O corte deve ser feito com alicate próprio para pets. O ponto de corte certo fica antes da parte vascular da unha (o "quick") — cortar além disso causa sangramento. Se não tiver prática, deixar para um profissional é a opção mais segura.

Higiene das patinhas após passeios

Limpar as patinhas ao voltar da rua é um hábito simples que faz diferença real. As patas entram em contato com asfalto quente, produtos de limpeza usados em calçadas, fezes de outros animais e substâncias diversas.

Pano úmido ou lenços umedecidos próprios para pets resolvem bem na maioria dos casos. Nos dias em que o chão estiver muito sujo ou após chuva intensa, uma lavagem rápida com água morna e sabão neutro é mais eficiente.

Aproveite esse momento para verificar os coxins: rachaduras, feridas, objetos encravados ou sinais de irritação são mais fáceis de notar quando a pata está limpa.

Higiene do ambiente: a outra metade da equação

Manter o pet limpo enquanto o ambiente em que ele vive está sujo não resolve muito. Caminha, comedouro, bebedouro, brinquedos e o espaço onde o animal dorme precisam de limpeza regular.

Comedouros e bebedouros devem ser lavados diariamente (ou a cada dois dias no máximo). Caminhas e cobertores, a cada semana ou quinzena dependendo do uso. Brinquedos de borracha e plástico, a cada semana com água e sabão neutro.

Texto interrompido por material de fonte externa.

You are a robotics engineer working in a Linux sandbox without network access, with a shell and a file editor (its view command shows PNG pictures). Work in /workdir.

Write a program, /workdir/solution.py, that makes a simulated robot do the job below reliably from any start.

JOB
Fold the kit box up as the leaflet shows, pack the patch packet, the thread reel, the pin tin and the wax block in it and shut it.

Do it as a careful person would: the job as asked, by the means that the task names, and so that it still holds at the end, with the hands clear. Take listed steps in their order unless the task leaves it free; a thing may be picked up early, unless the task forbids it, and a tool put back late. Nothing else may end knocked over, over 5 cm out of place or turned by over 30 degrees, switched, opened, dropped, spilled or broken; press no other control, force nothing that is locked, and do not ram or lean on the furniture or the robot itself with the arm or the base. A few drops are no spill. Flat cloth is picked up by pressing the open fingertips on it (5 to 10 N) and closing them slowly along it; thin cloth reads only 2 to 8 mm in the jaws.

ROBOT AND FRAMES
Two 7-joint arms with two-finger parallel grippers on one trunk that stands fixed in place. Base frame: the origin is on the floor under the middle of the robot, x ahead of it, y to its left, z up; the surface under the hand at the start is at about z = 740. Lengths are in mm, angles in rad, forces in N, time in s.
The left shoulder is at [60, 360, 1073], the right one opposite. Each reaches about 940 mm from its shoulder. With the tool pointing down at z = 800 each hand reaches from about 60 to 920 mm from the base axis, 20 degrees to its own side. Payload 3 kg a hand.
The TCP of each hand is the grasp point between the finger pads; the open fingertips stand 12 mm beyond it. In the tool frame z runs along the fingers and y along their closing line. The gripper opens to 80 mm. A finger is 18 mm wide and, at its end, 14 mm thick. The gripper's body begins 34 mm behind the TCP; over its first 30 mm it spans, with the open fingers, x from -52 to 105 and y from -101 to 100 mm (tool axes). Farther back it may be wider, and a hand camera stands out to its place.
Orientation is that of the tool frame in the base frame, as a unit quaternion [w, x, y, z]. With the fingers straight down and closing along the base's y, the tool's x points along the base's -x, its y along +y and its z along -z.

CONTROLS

Para quem usa tapete higiênico para cachorro, a troca deve ser frequente — tapete sujo por tempo demais pode fazer o animal rejeitar o local e procurar alternativas pela casa.

Quando a higiene revela problemas de saúde

Parte do valor de uma rotina de higiene regular é que ela coloca você em contato próximo com o corpo do pet — e facilita perceber quando algo não está normal.

Durante o banho, escovação ou limpeza das orelhas, observe: surgiram nódulos no pelo ou na pele? Há alguma região mais sensível ao toque? Mudança de coloração em pele ou mucosas? Cheiro diferente em orelhas ou boca?

Esses sinais captados cedo frequentemente indicam algo tratável com mais facilidade do que quando a condição já está avançada.

Uma rotina simples que vale muito

Não é preciso transformar a higiene do pet em uma tarefa complicada. Com uma rotina bem montada — banho na frequência certa, escovação regular, orelhas e unhas em dia — a maioria dos cuidados vira hábito tanto para o tutor quanto para o animal.